Intersection of Span of Vectors and Hypercube Consider a set of vectors $\{v_1,\ldots,v_k\}\in\mathbb{R}^n$. Denote the span of these vectors by $Sp(v_1,\ldots,v_k)$. Is there a method to determine,
$Sp(v_1,\ldots,v_k)\cap \{0,1\}^n$
That is, the intersection of the span of the vectors and the $n$-hypercube?
Some thoughts: If the set of vectors is linear independent then every $u\in Sp(v_1,\ldots,v_k)$ can be expressed as $u=\sum_i a_iv_i$ for some real numbers $a_i$. If we try to solve for $a_i$ such that $u=e_j$ where $e_j$ is the $j$-th unit vector, we may find a solution. The it follows that $e_j\in Sp(v_1,\ldots,v_k) \cap \{0,1\}^n$. If $e_{j_1}$ and $e_{j_2}$ are both in the span, then their sum is in the span as well (simply sum the respective $a_i$ terms). Ultimately, we arrive at the set of all unit vectors in the span. Then all combinations of these will give all points on the hypercube.
Is this reasoning valid? Is there an easier way?
 A: You didn't mention whether you wanted computational efficiency or not, so I'm going to start by assuming "not". 
In that case, you can do the following:
Extend $v_1, \ldots, v_k$ by $e_1, \ldots, e_n$ to get an ordered list of $n+k$ vectors that certainly spans $n$-space (because the last $n$ do!). 
Now apply Gram-Schmidt to those, with the rule that whenever you get a $0$-vector, you simply ignore it. For instance, if $v_1 = e_2, v_2 = e_2+e_1$, then your initial set would be 
$$
e_2, e_2+e_1, e_1, e_2 e_3
$$
and Gram-Schmidt, one step at a time, would produce
$$
e_2 \\
e_2, e_1 \\
e_2, e_1, 0 [which~we~delete] \\
e_2, e_1, [0], [0] \\
e_2, e_1, [0], [0], e_3
$$
where the brackets indicate elements that were computed and then thrown out. 

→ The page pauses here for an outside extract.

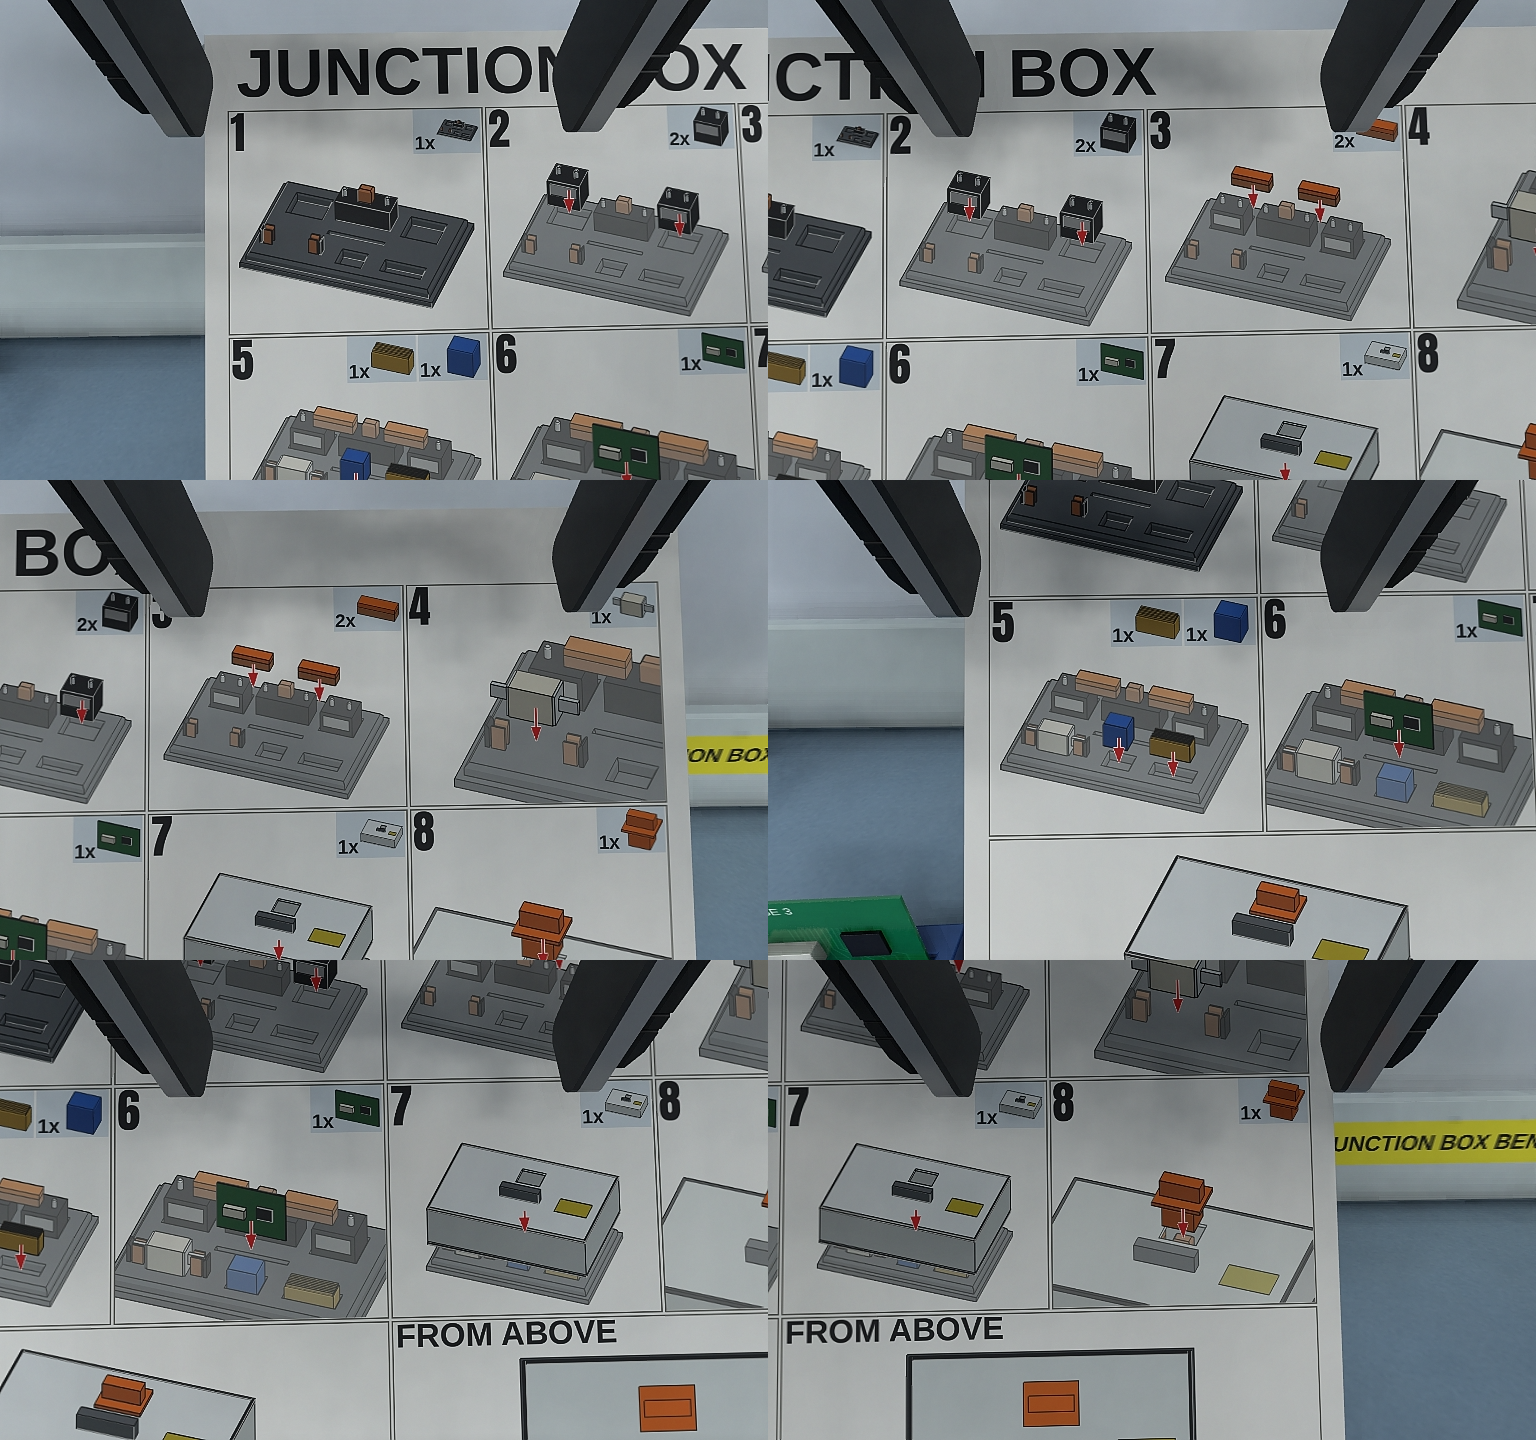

When you're done, you end up with a list of orthogonal vectors
$$
u_1, u_2, \ldots, u_p, w_1, w_2, \ldots, w_{n-p}
$$
with the property that the span of the $u$s is the same as the span of the $v$s, while the $w$s span the orthogonal complement of the $v$s. 
Form a matrix 
$$
W = \begin{bmatrix}
w_1 & w_2 & \ldots & w_{n-p}
\end{bmatrix}
$$
whose columns are the $w$ vectors, and for each vertex $P_i$ of the $n$-cube, compute
$$
t_i = wP_i.
$$
This is the projection of $P_i$ onto the orthog complement of span{$v_1, \ldots, v_k$}, in $w$-coordinates. If $t_i$ is zero, then $P_i$ is in the span of the original $v$s; if it's nonzero, then it's not in the span. 
As written, you have to do this for all $2^n$ points, which is slow. But as you observe, once you find $r$ vectors in the span, all $2^r$ other vectors that are formed as positive sums of those will also be in the span, so there should be some way to simplify a bit. 
I suspect that if you put the vectors $t_i$ into a matrix $T$ (where rather than using every vertex $P_i$ of the $n$-cube, you just just $e_1, \ldots, e_n$), you can apply Gaussian elimination to the columns of $T$, and can eventually use this to find a spanning set of vertices that are in the subspace $V$. For instance, if $t_1 = Me_1$ and $t_2 = Me_2$ are both nonzero, but happen to be negatives of one another, then $M(e_1 + e_1)$ will be in $V$. And I just realized that the matrix $T$ I've just described is really just the original matrix $M$. I'll also observe that since you only want POSITIVE linear combinations of things, straight Gaussian elimination won't suffice...but something a lot like it might well do. 
I grant this isn't a complete solution, but I hope it's a useful start.